The relationship between occupied sites and Mn2+ quantum efficiency in dual-emission Mg3Ca3(PO4)4: Eu2+, Mn2+ phosphors

• The relationship between occupied sites and Mn2+ quantum efficiency in Mg3Ca3(PO4)4: Eu2+, Mn2+ phosphors were discussed.
• The ion-size compensation effect leads to the formation of Eu2+–Mn2+ cluster and efficient Eu2+ → Mn2+ energy transfer.

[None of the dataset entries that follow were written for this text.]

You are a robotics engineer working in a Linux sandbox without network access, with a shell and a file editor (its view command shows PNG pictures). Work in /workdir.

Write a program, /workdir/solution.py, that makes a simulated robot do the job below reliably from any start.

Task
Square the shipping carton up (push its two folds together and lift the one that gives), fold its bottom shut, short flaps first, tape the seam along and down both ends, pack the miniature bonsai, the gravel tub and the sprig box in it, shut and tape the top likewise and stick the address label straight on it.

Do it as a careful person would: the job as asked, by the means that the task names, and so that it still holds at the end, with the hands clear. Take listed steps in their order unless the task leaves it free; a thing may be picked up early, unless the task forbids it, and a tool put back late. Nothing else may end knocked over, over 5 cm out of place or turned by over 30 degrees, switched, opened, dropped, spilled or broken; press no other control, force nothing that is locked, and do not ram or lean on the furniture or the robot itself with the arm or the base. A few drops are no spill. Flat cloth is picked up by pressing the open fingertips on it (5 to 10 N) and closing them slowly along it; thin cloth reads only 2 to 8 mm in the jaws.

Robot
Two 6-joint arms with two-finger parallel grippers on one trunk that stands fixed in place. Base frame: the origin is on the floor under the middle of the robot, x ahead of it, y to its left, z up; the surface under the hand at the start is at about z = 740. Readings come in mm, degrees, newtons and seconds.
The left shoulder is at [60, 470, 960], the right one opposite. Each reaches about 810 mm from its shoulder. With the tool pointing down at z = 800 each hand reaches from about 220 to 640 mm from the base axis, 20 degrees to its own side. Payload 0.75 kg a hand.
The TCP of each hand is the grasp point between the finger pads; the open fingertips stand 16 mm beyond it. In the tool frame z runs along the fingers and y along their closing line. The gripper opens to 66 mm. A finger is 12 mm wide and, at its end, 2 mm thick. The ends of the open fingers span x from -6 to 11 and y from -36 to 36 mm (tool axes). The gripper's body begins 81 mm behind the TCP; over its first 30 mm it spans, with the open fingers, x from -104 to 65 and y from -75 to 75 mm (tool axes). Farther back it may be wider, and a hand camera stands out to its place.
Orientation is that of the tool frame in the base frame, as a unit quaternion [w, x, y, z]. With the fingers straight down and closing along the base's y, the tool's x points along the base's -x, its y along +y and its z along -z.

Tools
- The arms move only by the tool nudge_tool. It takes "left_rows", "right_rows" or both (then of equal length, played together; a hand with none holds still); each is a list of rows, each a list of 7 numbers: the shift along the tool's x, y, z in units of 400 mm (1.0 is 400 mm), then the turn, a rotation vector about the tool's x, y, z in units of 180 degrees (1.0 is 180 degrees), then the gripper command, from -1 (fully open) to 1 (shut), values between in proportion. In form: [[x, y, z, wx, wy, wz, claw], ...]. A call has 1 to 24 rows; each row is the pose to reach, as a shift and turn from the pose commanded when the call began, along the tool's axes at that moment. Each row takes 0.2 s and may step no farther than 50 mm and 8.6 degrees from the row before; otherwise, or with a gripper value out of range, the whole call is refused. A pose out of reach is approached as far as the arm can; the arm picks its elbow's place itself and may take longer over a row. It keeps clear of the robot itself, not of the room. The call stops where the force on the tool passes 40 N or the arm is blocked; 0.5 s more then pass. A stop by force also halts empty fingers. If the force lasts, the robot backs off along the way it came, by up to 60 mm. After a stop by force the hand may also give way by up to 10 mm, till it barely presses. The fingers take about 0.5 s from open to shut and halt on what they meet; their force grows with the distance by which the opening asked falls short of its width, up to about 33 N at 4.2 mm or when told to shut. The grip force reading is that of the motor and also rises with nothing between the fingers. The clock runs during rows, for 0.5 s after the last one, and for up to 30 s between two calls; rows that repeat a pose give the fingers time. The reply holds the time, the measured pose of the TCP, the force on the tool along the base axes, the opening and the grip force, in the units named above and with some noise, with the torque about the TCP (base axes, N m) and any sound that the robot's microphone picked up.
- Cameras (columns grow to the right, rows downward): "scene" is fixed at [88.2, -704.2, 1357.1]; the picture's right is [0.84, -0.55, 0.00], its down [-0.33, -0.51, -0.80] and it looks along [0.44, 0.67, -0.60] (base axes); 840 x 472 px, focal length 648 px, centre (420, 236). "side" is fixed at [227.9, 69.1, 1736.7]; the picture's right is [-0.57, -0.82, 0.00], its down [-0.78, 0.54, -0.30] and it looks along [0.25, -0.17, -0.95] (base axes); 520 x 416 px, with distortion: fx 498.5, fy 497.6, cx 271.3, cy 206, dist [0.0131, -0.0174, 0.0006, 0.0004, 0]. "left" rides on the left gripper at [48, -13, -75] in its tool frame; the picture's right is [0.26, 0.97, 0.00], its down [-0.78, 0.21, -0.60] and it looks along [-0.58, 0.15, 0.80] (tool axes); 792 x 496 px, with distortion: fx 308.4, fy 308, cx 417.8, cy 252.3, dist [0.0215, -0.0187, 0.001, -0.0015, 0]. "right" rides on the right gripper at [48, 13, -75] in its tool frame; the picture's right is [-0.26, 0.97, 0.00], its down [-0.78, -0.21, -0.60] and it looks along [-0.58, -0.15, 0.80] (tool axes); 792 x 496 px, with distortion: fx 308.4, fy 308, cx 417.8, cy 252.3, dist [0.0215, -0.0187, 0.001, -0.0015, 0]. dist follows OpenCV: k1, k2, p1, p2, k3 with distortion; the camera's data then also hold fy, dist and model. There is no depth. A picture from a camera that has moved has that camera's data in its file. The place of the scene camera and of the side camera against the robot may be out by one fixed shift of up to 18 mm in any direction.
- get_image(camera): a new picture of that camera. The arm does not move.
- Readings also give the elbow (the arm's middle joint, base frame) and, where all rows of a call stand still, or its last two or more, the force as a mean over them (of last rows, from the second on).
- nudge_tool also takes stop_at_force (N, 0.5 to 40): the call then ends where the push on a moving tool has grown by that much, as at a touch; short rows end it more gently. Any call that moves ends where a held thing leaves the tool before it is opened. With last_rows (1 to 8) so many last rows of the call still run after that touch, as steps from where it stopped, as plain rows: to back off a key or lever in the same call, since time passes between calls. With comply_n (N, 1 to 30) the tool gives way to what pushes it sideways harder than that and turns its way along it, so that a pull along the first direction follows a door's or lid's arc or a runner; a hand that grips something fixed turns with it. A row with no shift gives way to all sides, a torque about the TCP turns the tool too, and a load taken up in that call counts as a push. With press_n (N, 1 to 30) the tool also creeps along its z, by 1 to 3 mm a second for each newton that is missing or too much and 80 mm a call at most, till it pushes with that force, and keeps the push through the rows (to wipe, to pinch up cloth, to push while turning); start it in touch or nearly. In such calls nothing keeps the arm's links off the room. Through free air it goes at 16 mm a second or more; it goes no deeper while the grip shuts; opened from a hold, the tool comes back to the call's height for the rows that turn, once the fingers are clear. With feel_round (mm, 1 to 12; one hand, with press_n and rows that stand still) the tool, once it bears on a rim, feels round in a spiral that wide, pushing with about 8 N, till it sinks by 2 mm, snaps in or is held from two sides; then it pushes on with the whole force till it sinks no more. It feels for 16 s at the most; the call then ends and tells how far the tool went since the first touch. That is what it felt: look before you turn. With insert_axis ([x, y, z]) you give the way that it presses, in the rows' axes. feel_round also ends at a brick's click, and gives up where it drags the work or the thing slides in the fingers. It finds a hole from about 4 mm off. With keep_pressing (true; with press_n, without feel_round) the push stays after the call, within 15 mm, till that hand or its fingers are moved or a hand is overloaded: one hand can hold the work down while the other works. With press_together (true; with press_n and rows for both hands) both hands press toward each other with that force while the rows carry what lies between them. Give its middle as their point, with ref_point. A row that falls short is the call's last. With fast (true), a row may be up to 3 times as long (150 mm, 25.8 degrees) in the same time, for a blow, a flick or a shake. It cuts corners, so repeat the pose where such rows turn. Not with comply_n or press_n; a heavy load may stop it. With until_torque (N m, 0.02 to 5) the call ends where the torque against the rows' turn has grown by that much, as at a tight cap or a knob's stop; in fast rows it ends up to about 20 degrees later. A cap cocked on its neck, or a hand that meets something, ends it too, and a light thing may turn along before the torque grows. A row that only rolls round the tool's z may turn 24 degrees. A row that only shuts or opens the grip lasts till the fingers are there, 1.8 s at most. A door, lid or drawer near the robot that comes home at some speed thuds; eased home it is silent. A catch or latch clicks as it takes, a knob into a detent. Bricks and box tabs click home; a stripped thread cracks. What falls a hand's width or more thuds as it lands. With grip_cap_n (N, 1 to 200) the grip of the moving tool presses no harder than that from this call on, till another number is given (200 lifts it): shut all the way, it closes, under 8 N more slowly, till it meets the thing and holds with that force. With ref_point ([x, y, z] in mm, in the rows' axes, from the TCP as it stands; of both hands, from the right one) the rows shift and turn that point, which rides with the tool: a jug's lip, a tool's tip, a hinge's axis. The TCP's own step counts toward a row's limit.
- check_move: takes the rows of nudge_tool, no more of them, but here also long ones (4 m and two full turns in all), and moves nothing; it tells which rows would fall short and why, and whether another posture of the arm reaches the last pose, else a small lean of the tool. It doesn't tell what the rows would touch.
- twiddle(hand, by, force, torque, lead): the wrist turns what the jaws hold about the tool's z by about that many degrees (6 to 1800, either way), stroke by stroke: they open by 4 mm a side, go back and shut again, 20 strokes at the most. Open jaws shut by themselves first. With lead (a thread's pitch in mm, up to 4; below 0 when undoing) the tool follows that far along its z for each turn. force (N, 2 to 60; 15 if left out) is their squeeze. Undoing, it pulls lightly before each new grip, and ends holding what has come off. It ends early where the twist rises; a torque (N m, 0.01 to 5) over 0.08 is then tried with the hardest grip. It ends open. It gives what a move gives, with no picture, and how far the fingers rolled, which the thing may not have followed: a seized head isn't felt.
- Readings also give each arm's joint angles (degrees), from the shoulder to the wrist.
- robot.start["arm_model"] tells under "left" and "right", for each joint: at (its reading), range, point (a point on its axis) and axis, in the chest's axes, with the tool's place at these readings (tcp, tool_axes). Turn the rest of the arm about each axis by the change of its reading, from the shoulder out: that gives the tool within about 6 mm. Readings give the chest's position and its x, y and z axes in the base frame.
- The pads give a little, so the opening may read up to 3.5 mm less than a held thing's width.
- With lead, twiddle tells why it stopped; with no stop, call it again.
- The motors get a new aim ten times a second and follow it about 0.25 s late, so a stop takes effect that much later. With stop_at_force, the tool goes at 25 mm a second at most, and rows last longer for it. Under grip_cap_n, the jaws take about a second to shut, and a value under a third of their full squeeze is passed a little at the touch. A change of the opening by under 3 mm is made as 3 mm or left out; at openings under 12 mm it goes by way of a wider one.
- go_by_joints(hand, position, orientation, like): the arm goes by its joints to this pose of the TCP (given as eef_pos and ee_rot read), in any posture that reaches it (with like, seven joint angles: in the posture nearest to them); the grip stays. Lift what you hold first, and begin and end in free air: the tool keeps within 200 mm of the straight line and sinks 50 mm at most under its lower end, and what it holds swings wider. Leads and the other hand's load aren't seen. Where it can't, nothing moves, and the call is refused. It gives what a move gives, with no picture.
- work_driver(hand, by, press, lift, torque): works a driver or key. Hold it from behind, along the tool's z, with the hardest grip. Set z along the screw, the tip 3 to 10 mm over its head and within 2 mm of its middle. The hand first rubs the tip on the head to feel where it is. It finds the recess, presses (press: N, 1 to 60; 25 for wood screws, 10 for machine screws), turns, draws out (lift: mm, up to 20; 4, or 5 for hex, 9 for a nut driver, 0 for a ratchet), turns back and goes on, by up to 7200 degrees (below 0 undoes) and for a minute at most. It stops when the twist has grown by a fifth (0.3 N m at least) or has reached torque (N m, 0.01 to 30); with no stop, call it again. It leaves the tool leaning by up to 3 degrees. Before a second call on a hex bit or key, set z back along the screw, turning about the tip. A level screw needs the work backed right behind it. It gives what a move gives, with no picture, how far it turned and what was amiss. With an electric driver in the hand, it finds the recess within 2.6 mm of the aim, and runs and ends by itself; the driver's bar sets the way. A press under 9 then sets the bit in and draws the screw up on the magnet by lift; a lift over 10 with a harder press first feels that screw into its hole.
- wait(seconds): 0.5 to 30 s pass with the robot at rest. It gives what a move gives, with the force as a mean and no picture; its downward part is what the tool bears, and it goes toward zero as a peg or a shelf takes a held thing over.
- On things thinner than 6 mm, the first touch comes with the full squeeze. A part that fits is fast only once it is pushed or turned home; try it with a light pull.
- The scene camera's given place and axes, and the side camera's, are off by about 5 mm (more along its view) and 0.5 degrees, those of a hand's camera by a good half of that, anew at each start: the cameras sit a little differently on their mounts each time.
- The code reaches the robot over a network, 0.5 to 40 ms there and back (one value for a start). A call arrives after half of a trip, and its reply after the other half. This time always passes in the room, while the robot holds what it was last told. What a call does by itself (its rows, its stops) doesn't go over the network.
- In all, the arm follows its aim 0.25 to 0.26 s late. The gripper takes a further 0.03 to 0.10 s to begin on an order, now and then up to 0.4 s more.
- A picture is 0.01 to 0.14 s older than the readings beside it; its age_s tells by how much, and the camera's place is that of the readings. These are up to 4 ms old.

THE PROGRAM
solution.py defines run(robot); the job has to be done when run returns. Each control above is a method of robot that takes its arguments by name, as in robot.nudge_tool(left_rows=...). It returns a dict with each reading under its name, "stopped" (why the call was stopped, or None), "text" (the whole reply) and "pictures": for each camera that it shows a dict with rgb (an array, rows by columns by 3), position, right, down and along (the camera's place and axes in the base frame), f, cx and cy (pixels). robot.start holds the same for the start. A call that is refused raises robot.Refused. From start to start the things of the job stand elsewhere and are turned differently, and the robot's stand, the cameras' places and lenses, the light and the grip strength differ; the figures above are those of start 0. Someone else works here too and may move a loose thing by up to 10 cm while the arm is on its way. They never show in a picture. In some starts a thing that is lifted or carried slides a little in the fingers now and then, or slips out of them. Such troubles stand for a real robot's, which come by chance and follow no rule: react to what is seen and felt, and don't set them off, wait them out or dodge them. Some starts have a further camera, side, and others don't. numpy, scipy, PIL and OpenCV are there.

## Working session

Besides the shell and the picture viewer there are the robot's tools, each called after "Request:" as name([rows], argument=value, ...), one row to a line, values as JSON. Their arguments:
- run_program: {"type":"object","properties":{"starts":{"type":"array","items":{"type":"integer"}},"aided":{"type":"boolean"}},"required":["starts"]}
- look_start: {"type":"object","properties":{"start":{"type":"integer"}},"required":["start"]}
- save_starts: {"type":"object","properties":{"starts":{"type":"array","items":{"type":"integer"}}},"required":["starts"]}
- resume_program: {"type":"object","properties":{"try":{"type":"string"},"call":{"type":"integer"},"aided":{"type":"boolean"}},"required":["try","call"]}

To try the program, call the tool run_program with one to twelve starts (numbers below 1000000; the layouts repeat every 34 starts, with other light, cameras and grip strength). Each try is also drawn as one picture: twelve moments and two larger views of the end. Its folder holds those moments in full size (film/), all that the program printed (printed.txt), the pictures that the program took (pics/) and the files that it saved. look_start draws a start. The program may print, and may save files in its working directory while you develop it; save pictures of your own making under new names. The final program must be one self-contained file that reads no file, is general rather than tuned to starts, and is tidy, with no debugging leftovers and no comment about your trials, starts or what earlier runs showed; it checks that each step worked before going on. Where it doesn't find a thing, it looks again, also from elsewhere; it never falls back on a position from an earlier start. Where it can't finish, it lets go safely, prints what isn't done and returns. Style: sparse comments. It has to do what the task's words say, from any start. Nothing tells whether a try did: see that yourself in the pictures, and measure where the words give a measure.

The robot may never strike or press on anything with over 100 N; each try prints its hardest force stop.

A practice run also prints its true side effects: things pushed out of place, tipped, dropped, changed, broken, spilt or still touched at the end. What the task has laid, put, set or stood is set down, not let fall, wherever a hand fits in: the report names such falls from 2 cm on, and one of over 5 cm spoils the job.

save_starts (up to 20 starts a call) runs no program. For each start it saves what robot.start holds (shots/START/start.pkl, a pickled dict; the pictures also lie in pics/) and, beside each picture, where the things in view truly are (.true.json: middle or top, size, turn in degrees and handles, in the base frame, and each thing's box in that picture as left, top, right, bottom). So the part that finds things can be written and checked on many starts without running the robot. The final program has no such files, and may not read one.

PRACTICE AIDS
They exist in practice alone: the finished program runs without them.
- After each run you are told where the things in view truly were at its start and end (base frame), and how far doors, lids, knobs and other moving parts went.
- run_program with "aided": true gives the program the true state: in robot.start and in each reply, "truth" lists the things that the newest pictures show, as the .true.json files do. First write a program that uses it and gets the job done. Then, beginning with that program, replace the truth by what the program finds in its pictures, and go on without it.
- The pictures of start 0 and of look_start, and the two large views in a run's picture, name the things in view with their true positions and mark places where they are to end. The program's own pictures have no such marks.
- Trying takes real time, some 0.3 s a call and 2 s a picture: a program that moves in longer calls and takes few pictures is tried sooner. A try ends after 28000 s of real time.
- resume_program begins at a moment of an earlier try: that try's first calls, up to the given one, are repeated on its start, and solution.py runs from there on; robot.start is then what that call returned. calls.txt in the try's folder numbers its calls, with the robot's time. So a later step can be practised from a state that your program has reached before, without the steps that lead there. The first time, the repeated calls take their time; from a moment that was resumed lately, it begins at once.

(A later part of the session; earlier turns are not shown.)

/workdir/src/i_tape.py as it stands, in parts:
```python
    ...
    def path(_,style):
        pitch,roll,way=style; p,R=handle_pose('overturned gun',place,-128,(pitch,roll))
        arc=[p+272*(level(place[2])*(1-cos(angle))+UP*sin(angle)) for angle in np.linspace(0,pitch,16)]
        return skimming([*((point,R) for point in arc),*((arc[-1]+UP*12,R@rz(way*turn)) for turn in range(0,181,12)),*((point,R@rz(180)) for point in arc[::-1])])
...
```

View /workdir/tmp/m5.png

• Emission color can be tuned from blue to pink by adjusting Eu2+/Mn2+ ratio.

Dual-emitting Eu2+ and Mn2+ codoped Mg3Ca3(PO4)4 phosphors have been synthesized, and energy transfer process from Eu2+ to Mn2+ was studied. The relationship between Eu2+ → Mn2+ energy transfer efficiency (ηT) and Mn2+ quantum efficiency (QE) with different Mn2+ occupied sites were compared and discussed. The ion-size compensation effect when Eu2+/Mn2+ occupying Ca2+ sites leads to the formation of Eu2+–Mn2+ cluster, which benefits the effective Eu2+ → Mn2+ energy transfer and efficient Mn2+ sensitized emission. The emission color of the phosphor can be tuned from blue to near-white and eventually to pink by adjusting the contents of Eu2+ and Mn2+. The Mn2+ emission wavelength red-shifts with increasing Mn2+ content, which is attributed to photon reabsorption process. The results indicated that Mg3Ca3(PO4)4: Eu2+, Mn2+ may serve as a potential color-tunable phosphor for NUV LED.